Коту не ужиться с собакой.
– Да что с тобой, Дима?!
Он хотел ответить – и тут увидел Женьку.
Их сын стоял в нескольких шагах, у балюстрады; курил, неумело затягиваясь, кашляя и затягиваясь снова. Глаза его странно блестели – может быть, от первой закуренной сигареты…
Женька смотрел вниз, на Днепр, на мосты, на огни.
Оля хотела что-то сказать, уже открыла рот…
И осеклась.
Женька молчал. Курил, глотая попеременно дым и слезы; Дима понял, ЧТО именно сейчас, сию секунду, чувствует его сын.
– Женька, ты… Брось… ты что…
– Он уже взрослый, – стеклянным голосом сказала Оля… Ольга. – Я в его возрасте уже закурила…
Женька не посмотрел на нее.
Дима подошел к сыну. Встал рядом – и увидел, как вырос Женька за последние месяцы. Вытянулся. Стал шире в плечах.
– Женька…
Молчание.
Господи, да что же делать?! Он проявил слабость, он дал втянуть себя в эту гонку, в чужую, чуждую ему игру, и ведь для его сына эта игра тоже никогда не станет своей! Он будет сыт, одет, пристроен… Несчастен.
Что делать?!
– Ничего, – сказал сын сдавленным тусклым голосом. – Я просто… что «Динамо» проиграло… я… в порядке. Все…
Все.
Аэропорт, таможенники, чемоданы и сумки… Заграничные паспорта… Визы… Спокойный и свободный мир между контролем и посадкой, мир «дьюти фри», где пахнет кофе и духами…
«Объявляется посадка»…
Дима вытащил из внутреннего кармана авиабилет в ярком конвертике.

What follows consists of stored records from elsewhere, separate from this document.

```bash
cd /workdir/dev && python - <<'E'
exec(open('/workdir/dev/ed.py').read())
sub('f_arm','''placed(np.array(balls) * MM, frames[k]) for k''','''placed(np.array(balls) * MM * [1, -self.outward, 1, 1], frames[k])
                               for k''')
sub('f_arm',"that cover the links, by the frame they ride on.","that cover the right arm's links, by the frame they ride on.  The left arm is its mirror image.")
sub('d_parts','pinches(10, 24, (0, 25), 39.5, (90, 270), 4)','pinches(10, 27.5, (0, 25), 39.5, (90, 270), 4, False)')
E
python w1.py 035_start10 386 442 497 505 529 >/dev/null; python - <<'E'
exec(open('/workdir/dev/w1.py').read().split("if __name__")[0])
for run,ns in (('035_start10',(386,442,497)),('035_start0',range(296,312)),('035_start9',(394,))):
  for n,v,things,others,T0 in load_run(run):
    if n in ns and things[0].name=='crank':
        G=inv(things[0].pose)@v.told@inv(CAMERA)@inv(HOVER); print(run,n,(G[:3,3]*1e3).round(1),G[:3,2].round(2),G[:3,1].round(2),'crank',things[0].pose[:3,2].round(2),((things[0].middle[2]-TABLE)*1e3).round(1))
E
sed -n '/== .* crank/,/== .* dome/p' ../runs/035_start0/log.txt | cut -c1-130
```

Вытряхнул на балюстраду несколько листков, скрепленных скрепкой.
Вырвал оранжевый листок – мелькнули номер рейса, номер места, еще какая-то подробная доброжелательная чушь.
Спокойно, аккуратно сложил маленький самолетик…
Он не должен был лететь, этот самолет. Слишком узенький клочок бумаги, слишком малая площадь крыла.
Но он полетел.
Поймал восходящий поток – и полетел не вниз, а вверх. К Владимиру с его крестом, над верхушками деревьев, над Днепром…
«Пристегните ремни»…
Ольга открывала и закрывала рот – как будто разом растеряла все обидные слова для обозначения умственно неполноценных.